Scrapping all that, there’s great headroom in the AVR for more efficient firmware :-).
As someone else noted, all ISP-pins are available on test points.
Wow, flashbacks to all the model specific hoops we had to jump through to make a accessory work with all the phones!
Great. I’ve been thinking about the wire fm hack but thanks to this I bought some of these of tradera.se (ebay’s swedish site) for little more than $1 each.
i remember seeing a full post about this one sometime last year but all google threw up was this http://hackaday.com/2013/12/07/super-simple-fm-transmitter/#comment-1126015. weird…
edit: sorry, my bad; it was probably on heise news, they did a detailed rundown of the fmberry; probably got it from them.
https://hackaday.io/project/3183-avr-car-temp-sensor-over-rds
great idea! i have the equivalent vga cam. i am looking for it!

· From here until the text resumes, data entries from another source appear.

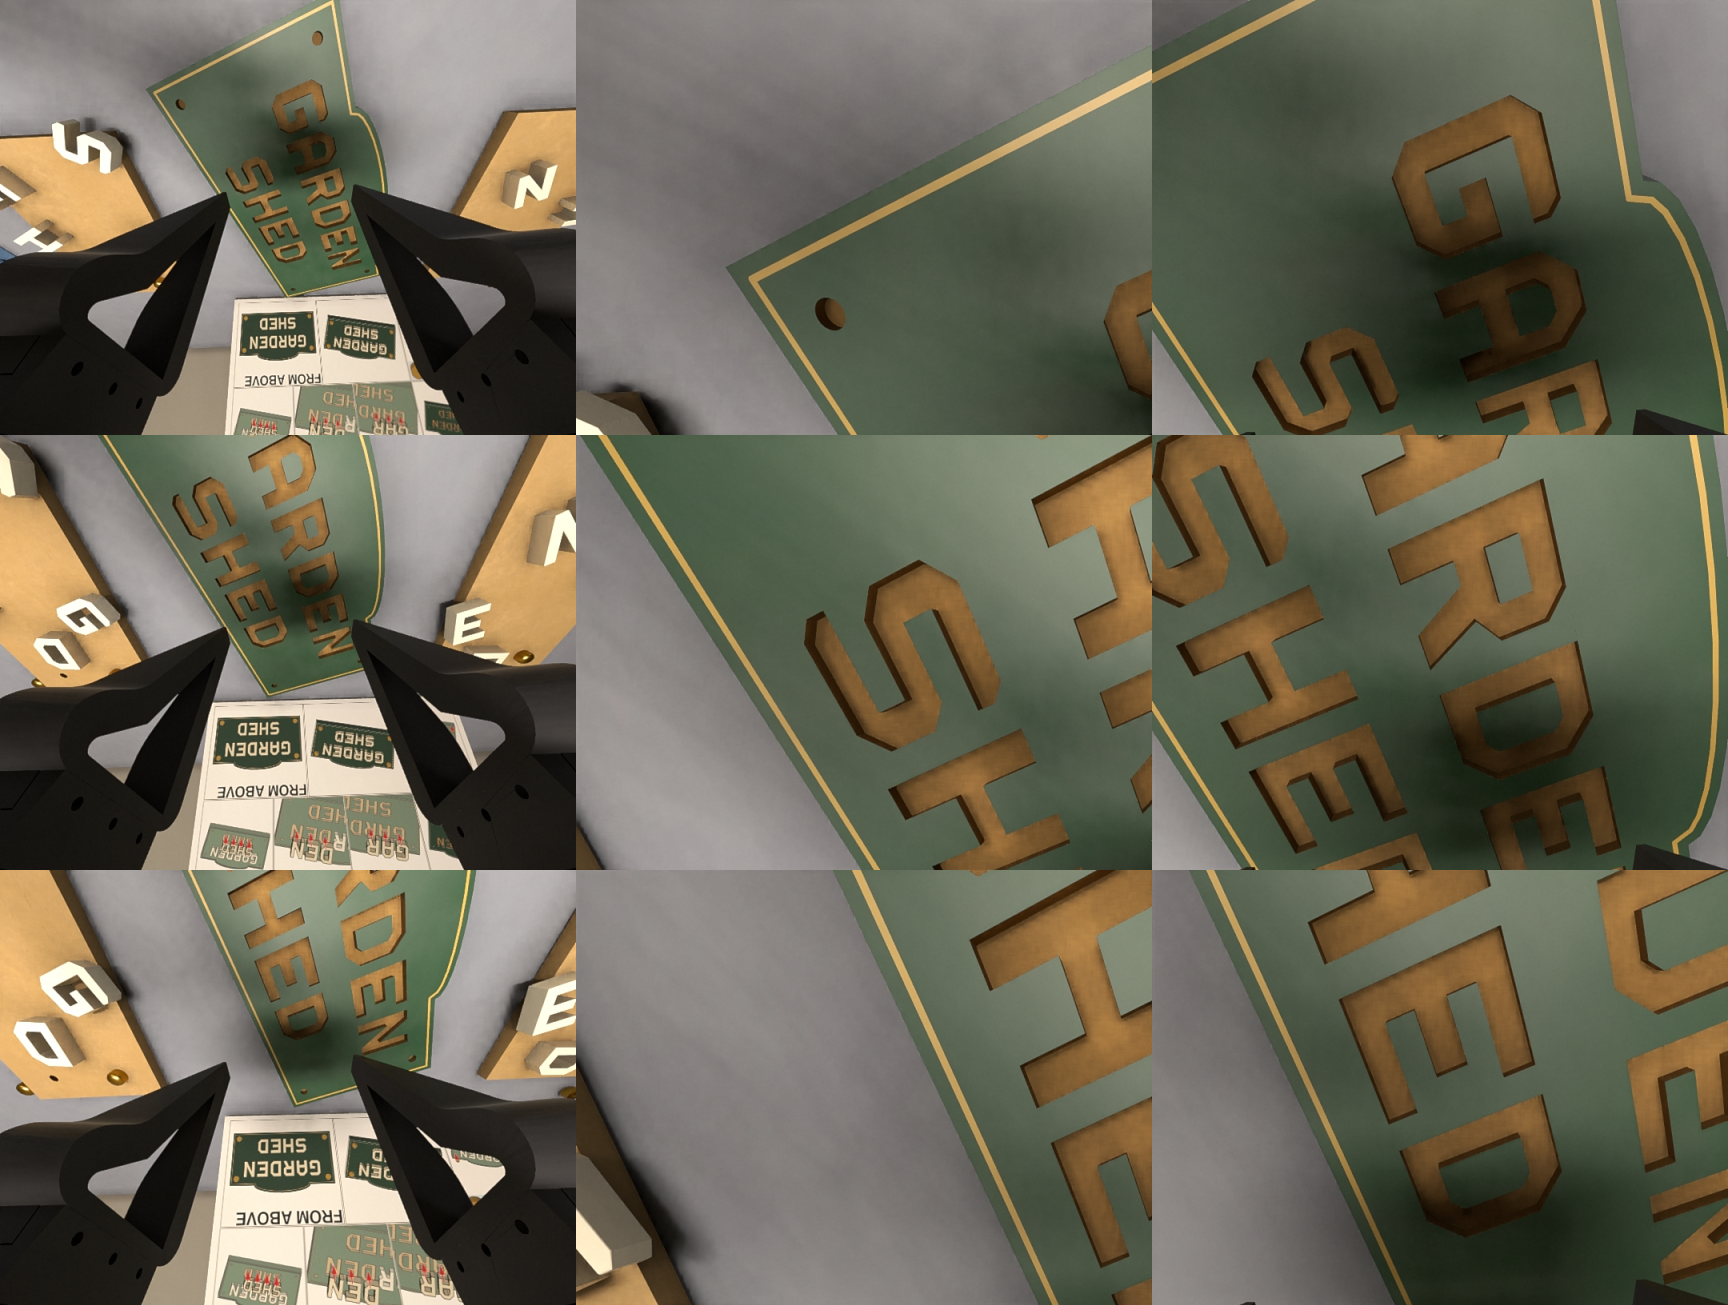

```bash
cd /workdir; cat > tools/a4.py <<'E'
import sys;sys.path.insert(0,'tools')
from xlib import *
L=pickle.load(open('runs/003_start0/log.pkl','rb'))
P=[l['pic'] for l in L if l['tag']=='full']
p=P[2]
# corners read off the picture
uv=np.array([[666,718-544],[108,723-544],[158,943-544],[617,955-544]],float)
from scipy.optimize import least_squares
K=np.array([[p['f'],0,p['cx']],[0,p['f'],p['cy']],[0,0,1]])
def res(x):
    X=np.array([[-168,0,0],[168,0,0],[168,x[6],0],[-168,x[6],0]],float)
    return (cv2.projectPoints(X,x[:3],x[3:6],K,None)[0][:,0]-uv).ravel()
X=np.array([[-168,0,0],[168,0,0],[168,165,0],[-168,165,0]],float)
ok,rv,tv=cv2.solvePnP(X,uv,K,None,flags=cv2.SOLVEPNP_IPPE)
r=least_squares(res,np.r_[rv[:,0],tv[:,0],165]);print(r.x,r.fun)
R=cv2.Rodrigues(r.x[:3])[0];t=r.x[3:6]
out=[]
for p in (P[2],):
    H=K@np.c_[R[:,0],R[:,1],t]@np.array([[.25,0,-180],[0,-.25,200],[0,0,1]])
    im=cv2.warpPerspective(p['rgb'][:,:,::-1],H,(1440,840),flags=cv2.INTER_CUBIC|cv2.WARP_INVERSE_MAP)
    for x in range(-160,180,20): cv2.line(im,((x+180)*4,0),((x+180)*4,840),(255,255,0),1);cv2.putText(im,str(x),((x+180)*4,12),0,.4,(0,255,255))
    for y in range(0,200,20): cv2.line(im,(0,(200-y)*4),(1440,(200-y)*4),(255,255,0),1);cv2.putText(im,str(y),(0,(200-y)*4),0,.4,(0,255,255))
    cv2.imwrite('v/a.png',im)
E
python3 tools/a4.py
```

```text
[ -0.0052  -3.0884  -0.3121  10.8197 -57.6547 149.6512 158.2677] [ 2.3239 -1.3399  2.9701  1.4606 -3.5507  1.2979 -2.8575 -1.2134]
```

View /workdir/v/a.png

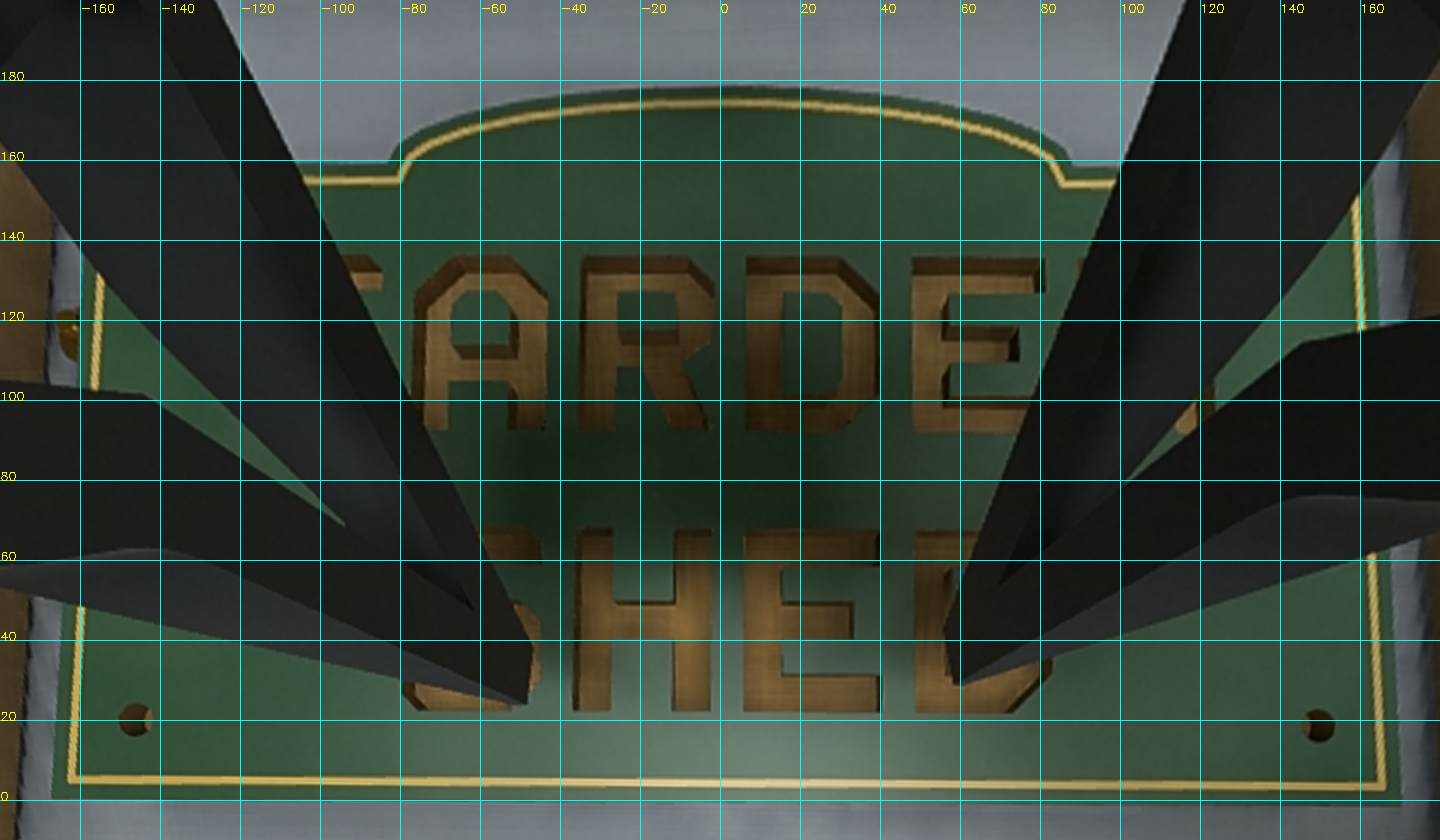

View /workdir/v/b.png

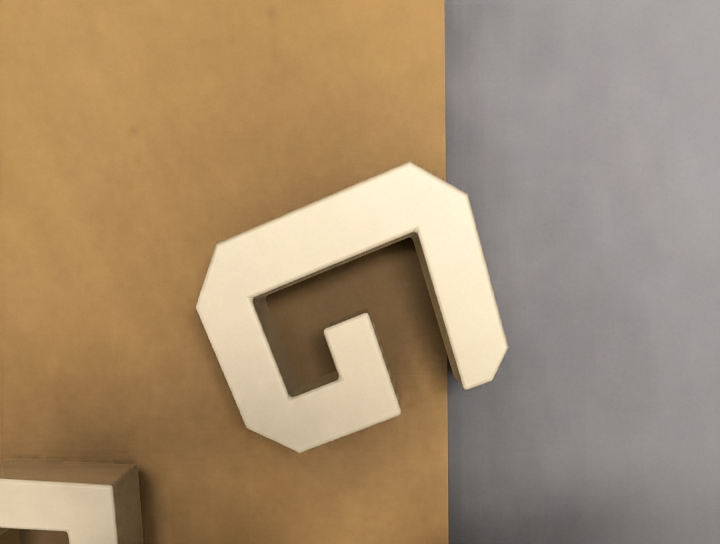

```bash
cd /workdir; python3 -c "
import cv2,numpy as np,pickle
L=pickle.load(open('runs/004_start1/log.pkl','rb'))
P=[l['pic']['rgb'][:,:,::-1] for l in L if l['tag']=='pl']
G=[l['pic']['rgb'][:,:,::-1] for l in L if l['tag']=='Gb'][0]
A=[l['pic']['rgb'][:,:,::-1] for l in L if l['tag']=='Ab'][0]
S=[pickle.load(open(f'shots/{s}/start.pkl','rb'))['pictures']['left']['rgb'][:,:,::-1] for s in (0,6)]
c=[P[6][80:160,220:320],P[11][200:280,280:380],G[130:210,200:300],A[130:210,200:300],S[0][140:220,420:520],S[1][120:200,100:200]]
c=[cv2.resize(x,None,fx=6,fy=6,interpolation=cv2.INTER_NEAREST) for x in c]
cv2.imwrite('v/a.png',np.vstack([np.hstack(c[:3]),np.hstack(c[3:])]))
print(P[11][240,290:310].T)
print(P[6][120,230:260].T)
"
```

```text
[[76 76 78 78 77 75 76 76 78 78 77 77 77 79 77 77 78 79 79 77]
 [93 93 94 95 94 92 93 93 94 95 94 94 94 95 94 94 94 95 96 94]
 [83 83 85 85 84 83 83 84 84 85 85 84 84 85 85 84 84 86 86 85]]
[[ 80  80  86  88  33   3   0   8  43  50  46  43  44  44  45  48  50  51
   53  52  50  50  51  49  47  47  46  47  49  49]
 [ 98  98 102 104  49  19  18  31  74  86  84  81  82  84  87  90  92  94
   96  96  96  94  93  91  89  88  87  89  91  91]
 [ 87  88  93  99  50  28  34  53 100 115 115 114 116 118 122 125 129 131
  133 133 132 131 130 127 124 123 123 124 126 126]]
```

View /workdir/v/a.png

Get em quick all, the prices are already rising :P
I just got 3 from England with shipping for 17.84
Prices are rising? Where? On eBay Germany they can be had for EUR 1.22 _including_ shipping (to Germany, that is).
Recycling the Raspberry Pi to create a FM radio transmitter with soldering and software installation you can build your own FM radio transmitter for online streamed audio through any fm radio, but how do you pair them without Bluetooth?